Taxes are not only about skills; you also need to focus on what you don’t know. Unfortunately, many taxpayers are unaware of deductions and credits and hence miss out on them. Health and medical costs, as well as insurance premiums, are among the most commonly missed deductions. Many deductions were removed by the 2017 Tax Cuts and Jobs Act (TCJA), although most of the ones described below were not.
The most prevalent form of a premium that gets ignored as a tax deduction is disability insurance. If you’re disabled and unable to work, this form of insurance can help you supplement your income. However, the deductibility of these premiums is complex and restricted.

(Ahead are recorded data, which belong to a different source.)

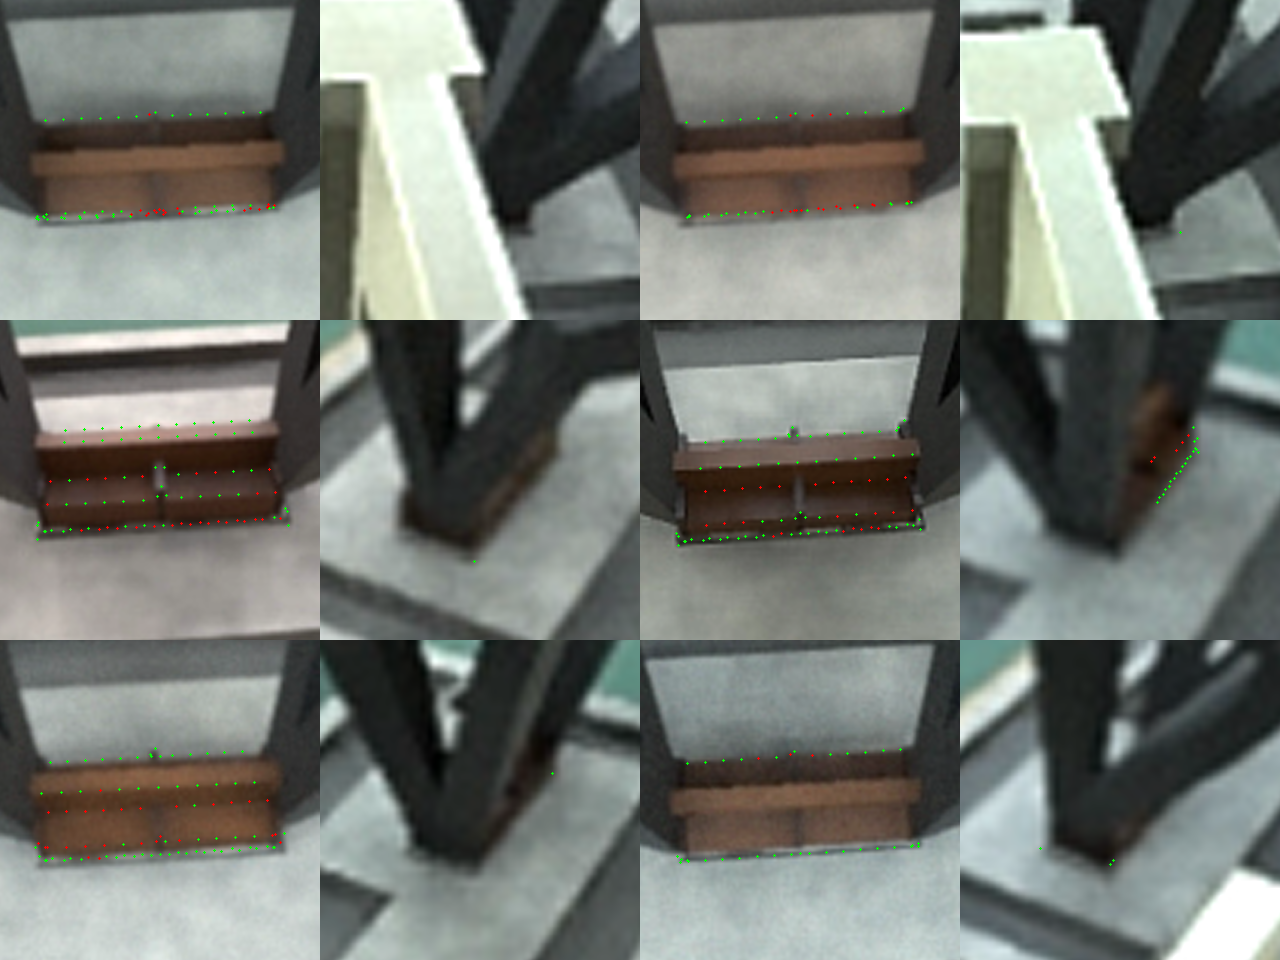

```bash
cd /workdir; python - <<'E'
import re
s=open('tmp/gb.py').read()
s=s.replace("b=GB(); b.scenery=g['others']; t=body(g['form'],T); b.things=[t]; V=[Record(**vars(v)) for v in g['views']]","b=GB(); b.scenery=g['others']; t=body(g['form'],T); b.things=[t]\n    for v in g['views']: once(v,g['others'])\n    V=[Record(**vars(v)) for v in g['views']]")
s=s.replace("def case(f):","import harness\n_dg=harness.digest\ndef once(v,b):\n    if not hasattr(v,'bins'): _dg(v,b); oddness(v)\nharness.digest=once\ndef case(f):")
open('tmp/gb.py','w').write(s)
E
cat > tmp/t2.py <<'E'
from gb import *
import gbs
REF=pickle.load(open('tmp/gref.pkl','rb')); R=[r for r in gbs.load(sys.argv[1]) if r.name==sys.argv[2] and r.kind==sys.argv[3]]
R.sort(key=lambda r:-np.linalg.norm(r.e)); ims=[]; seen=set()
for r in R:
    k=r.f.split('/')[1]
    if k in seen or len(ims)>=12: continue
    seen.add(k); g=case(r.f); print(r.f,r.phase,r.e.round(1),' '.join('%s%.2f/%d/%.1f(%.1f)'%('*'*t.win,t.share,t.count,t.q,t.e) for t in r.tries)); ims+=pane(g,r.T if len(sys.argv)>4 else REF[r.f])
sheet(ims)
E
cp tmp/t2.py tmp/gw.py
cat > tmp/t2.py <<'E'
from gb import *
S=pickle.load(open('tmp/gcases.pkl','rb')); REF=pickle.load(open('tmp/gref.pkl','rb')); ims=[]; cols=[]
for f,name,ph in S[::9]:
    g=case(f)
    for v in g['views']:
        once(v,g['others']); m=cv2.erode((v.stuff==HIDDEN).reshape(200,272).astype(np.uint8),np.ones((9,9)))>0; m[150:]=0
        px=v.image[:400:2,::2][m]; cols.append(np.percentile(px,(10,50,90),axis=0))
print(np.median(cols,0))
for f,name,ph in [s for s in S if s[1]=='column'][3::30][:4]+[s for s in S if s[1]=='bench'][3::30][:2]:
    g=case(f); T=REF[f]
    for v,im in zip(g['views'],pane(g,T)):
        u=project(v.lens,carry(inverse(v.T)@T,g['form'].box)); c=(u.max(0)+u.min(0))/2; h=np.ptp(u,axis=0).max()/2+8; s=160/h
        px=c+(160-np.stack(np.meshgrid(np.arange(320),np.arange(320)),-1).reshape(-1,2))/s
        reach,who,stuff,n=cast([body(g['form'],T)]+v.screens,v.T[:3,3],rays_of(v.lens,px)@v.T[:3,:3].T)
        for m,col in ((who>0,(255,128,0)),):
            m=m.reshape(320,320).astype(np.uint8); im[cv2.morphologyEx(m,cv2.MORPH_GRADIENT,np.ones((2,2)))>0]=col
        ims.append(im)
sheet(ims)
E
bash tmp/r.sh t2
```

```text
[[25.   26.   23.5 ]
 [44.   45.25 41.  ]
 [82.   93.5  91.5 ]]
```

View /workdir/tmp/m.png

The Internal Revenue Service (IRS) has done an amazing job by introducing a simple procedure for self-employed taxpayers to deduct overhead insurance, which compensates for company overhead expenditures incurred when you are disabled due to an injury or illness for a long period of time. Premiums for coverage that covers lost wages due to sickness or disability, however, are not deductible.
A Health Savings Account (HSA), which combines a tax-advantaged savings aspect with a high-deductible health insurance policy, is another insurance-related tax benefit that consumers without access to standard group health care should be aware of.
Even if you don’t itemize on Schedule C, all HSA payments are tax-deductible up to the maximum allowed by law. If you have a single coverage plan, you may contribute up to $3,650 (against $3,600 in 2021), and if you have a family plan, you can contribute up to $7,300 (versus $7,200 in 2021), with an extra $1,000 contribution permitted for taxpayers over 55.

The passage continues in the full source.